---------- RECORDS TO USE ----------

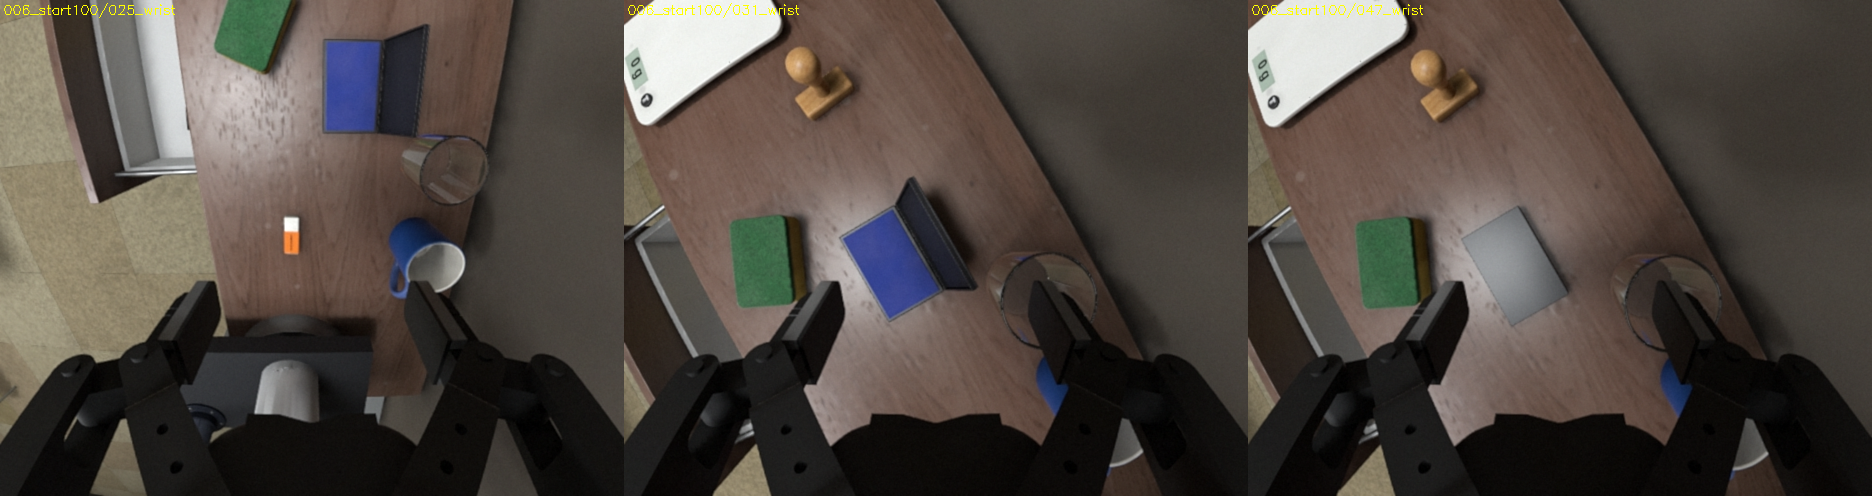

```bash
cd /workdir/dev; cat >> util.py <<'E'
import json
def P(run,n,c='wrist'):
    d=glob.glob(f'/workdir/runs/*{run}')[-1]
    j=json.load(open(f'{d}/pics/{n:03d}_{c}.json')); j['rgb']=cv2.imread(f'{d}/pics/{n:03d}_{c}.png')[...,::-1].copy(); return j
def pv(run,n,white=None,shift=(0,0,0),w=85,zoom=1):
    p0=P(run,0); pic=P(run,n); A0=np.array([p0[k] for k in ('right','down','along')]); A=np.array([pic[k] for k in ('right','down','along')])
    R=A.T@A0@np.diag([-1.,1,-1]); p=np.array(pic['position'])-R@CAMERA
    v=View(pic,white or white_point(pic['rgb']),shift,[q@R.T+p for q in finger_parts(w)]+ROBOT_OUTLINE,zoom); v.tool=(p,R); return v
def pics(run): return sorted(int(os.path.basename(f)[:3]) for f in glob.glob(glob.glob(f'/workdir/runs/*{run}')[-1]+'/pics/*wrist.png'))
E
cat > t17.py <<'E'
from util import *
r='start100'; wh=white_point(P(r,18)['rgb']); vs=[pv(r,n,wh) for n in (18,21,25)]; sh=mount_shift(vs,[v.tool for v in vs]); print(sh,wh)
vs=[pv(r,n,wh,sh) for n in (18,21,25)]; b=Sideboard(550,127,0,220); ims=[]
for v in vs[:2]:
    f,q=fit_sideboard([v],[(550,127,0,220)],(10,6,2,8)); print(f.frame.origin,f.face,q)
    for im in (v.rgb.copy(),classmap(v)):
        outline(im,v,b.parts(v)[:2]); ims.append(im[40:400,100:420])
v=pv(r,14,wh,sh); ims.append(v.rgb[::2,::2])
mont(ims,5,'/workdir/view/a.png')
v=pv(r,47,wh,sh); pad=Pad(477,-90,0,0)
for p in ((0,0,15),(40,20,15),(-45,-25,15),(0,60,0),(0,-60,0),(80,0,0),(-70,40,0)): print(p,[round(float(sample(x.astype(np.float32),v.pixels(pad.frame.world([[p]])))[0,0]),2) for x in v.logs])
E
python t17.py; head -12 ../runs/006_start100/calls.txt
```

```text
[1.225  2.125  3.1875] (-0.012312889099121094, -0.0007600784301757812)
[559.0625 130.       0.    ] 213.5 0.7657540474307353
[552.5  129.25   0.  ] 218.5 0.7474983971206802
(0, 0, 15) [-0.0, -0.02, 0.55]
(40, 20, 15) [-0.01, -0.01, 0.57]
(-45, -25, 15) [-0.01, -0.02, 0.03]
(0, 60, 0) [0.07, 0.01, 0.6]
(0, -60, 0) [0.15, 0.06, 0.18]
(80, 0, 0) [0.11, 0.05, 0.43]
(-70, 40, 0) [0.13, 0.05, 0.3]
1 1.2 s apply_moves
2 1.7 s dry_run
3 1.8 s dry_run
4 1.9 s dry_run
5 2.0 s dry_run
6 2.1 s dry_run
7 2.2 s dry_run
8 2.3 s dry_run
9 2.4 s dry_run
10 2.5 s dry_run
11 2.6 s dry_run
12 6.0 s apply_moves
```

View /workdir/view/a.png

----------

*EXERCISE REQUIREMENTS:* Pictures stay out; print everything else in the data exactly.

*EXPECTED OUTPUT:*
```bash
cd /workdir/dev; cat >> util.py <<'E'
import json
def P(run,n,c='wrist'):
    d=glob.glob(f'/workdir/runs/*{run}')[-1]
    j=json.load(open(f'{d}/pics/{n:03d}_{c}.json')); j['rgb']=cv2.imread(f'{d}/pics/{n:03d}_{c}.png')[...,::-1].copy(); return j
def pv(run,n,white=None,shift=(0,0,0),w=85,zoom=1):
    p0=P(run,0); pic=P(run,n); A0=np.array([p0[k] for k in ('right','down','along')]); A=np.array([pic[k] for k in ('right','down','along')])
    R=A.T@A0@np.diag([-1.,1,-1]); p=np.array(pic['position'])-R@CAMERA
    v=View(pic,white or white_point(pic['rgb']),shift,[q@R.T+p for q in finger_parts(w)]+ROBOT_OUTLINE,zoom); v.tool=(p,R); return v
def pics(run): return sorted(int(os.path.basename(f)[:3]) for f in glob.glob(glob.glob(f'/workdir/runs/*{run}')[-1]+'/pics/*wrist.png'))
E
cat > t17.py <<'E'
from util import *
r='start100'; wh=white_point(P(r,18)['rgb']); vs=[pv(r,n,wh) for n in (18,21,25)]; sh=mount_shift(vs,[v.tool for v in vs]); print(sh,wh)
vs=[pv(r,n,wh,sh) for n in (18,21,25)]; b=Sideboard(550,127,0,220); ims=[]
for v in vs[:2]:
    f,q=fit_sideboard([v],[(550,127,0,220)],(10,6,2,8)); print(f.frame.origin,f.face,q)
    for im in (v.rgb.copy(),classmap(v)):
        outline(im,v,b.parts(v)[:2]); ims.append(im[40:400,100:420])
v=pv(r,14,wh,sh); ims.append(v.rgb[::2,::2])
mont(ims,5,'/workdir/view/a.png')
v=pv(r,47,wh,sh); pad=Pad(477,-90,0,0)
for p in ((0,0,15),(40,20,15),(-45,-25,15),(0,60,0),(0,-60,0),(80,0,0),(-70,40,0)): print(p,[round(float(sample(x.astype(np.float32),v.pixels(pad.frame.world([[p]])))[0,0]),2) for x in v.logs])
E
python t17.py; head -12 ../runs/006_start100/calls.txt
```

```text
[1.225  2.125  3.1875] (-0.012312889099121094, -0.0007600784301757812)
[559.0625 130.       0.    ] 213.5 0.7657540474307353
[552.5  129.25   0.  ] 218.5 0.7474983971206802
(0, 0, 15) [-0.0, -0.02, 0.55]
(40, 20, 15) [-0.01, -0.01, 0.57]
(-45, -25, 15) [-0.01, -0.02, 0.03]
(0, 60, 0) [0.07, 0.01, 0.6]
(0, -60, 0) [0.15, 0.06, 0.18]
(80, 0, 0) [0.11, 0.05, 0.43]
(-70, 40, 0) [0.13, 0.05, 0.3]
1 1.2 s apply_moves
2 1.7 s dry_run
3 1.8 s dry_run
4 1.9 s dry_run
5 2.0 s dry_run
6 2.1 s dry_run
7 2.2 s dry_run
8 2.3 s dry_run
9 2.4 s dry_run
10 2.5 s dry_run
11 2.6 s dry_run
12 6.0 s apply_moves
```

View /workdir/view/a.png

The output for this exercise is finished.